At the phylum level (Figure 4A), Actinobacteria (0.025 vs 0.016), Kitrinoviricota (4.98E-6 vs 2.39E-6), Blastocladiomycota (1.37E-5 vs 33.78E-6) and Chytridiomycota (1.2E-4 vs 4.12E-5) exhibited a significant reduction in CD patients with fibrous stenosis compared to those without stenosis. At the class level (Figure 4B), the abundances of Bacilli (0.047 vs 0.020), Actinomycetia (0.022 vs 0.014), and Alphaproteobacteria (3.86E-4 vs 2.49E-4) were significantly increased in CD patients without stenosis. At the order level (Figure 4C), the abundances of Lactobacillales (0.034 vs 0.015), Bacillales (0.012 vs 0.0048) and Corynebacteriales (0.0048 vs 0.0029) were significantly higher in patients without stenosis than in patients with fibrous stenosis. At the family level (Figure 4D), the abundances of Streptococcaceae (0.019 vs 0.0055), Mycobacteriaceae (0.0046 vs 0.0018), Staphylococcaceae (0.0045 vs 0.0015), Peptostreptococcaceae (0.0039 vs 0.0020) and Methanobacteriaceae (0.0018 vs 1.6E-6) were significantly increased while the abundances of Akkermansiaceae (0.00015 vs 0.012) and Corynebacteriaceae (8.93E-5 vs 0.0012) were significantly decreased in CD patients without stenosis than in patients with fibrous stenosis. At the genus level (Figure 4E), the abundances of Streptococcus (0.0187 vs 0.0054) and Clostridioides (0.0028 vs 0.0011) were increased while the abundances of Enterocloster (0.0071 vs 0.0326), Lachnoclostridium (0.0010 vs 0.00712) and Hungatella (0.0007 vs 0.0035) were significantly decreased in CD patients without stenosis than in patients with fibrous stenosis. Remarkably, the abundances of several species within Clostridiales, such as Clostridium_transplantifaecale, Clostridium_symbiosum, and Clostridium_sp._HMb25, were significantly increased in CD patients with fibrous stenosis than in patients without stenosis (Figure 4F). Briefly, although there were no differences in microbiota diversity between the two groups, significant discrepancies in species composition between the two groups were evident, underscoring their potential implications for disease progression.

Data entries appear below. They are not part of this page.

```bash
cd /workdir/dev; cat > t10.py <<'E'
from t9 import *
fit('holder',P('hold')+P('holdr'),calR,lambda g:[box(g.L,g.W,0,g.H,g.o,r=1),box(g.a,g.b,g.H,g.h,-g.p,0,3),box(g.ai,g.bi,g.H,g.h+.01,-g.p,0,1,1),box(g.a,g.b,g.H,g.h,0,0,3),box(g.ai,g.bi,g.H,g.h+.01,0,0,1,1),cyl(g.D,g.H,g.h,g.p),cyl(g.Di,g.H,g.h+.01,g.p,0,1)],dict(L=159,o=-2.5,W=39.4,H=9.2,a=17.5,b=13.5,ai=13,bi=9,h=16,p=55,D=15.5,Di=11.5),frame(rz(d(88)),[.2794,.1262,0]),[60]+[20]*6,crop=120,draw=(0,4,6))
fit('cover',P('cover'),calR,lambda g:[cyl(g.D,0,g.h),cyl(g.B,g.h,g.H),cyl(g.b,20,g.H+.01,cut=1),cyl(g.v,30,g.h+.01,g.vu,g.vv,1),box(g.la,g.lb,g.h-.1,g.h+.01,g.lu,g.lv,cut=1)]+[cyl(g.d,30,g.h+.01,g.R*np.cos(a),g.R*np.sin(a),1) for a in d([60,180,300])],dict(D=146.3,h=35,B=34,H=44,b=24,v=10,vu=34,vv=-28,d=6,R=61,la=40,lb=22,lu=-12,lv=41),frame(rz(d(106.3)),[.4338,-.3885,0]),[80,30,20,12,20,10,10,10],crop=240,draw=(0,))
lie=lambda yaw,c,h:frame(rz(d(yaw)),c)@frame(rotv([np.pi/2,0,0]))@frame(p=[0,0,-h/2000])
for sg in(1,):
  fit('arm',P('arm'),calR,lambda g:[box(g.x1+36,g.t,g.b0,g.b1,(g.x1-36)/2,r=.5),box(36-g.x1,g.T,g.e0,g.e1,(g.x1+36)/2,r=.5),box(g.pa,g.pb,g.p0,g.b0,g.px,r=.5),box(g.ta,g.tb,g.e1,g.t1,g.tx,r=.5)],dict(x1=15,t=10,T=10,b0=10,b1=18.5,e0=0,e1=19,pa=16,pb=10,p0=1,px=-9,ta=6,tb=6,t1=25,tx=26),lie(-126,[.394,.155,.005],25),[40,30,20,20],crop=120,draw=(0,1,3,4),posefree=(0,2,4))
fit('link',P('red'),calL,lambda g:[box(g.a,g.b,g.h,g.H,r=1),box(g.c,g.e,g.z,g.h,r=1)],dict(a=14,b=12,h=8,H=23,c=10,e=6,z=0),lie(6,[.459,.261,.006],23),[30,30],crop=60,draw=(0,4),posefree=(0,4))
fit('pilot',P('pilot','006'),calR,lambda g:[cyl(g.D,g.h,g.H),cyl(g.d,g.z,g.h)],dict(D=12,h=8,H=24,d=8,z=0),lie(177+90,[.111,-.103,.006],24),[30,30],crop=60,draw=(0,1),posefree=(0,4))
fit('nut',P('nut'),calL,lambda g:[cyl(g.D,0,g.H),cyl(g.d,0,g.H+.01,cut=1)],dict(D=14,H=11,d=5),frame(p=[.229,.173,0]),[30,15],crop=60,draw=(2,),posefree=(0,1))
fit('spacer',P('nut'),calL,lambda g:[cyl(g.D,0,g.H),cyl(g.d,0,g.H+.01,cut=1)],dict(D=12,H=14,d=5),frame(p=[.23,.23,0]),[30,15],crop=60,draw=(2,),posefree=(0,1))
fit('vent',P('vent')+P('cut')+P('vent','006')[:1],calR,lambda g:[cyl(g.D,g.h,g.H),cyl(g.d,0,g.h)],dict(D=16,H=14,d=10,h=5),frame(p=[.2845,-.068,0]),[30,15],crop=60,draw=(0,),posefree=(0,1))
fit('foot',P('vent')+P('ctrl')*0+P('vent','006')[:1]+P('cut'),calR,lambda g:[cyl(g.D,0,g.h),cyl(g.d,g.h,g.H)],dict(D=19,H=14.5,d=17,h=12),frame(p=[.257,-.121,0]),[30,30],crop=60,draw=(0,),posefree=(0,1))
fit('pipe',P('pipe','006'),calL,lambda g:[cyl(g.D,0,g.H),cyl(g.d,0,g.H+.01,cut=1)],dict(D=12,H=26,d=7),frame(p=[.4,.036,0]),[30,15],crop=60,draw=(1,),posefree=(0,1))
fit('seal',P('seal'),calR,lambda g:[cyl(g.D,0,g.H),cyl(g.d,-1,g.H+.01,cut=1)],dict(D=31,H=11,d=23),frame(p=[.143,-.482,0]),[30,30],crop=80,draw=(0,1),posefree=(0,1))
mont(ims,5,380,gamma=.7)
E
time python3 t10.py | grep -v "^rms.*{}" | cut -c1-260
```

Fecal Microbiota as a Predictor of Fibrous Stenosis in CD Patients
Considering the observed alterations in gut microbiota among CD patients without stenosis and with fibrous stenosis, we further conducted LEfSe analyses with a significance threshold of p < 0.01 to identify the most significantly enriched taxa between the two groups (Figure 5A and B). Subsequently, g_Bacteroides and g_Enterocloster were identified to be significantly correlated with fibrous stenosis in CD, while p_Actinobacteria, c_Actinomycetia, c_Bacilli, o_Lactobacillales, f_Streptococcaceae, g_Streptococcus were significantly correlated with non-stenosis in CD. These findings suggested the potential utility of these bacteria as promising microbiota biomarkers for predicting fibrous stenosis and non-stenosis in CD patients.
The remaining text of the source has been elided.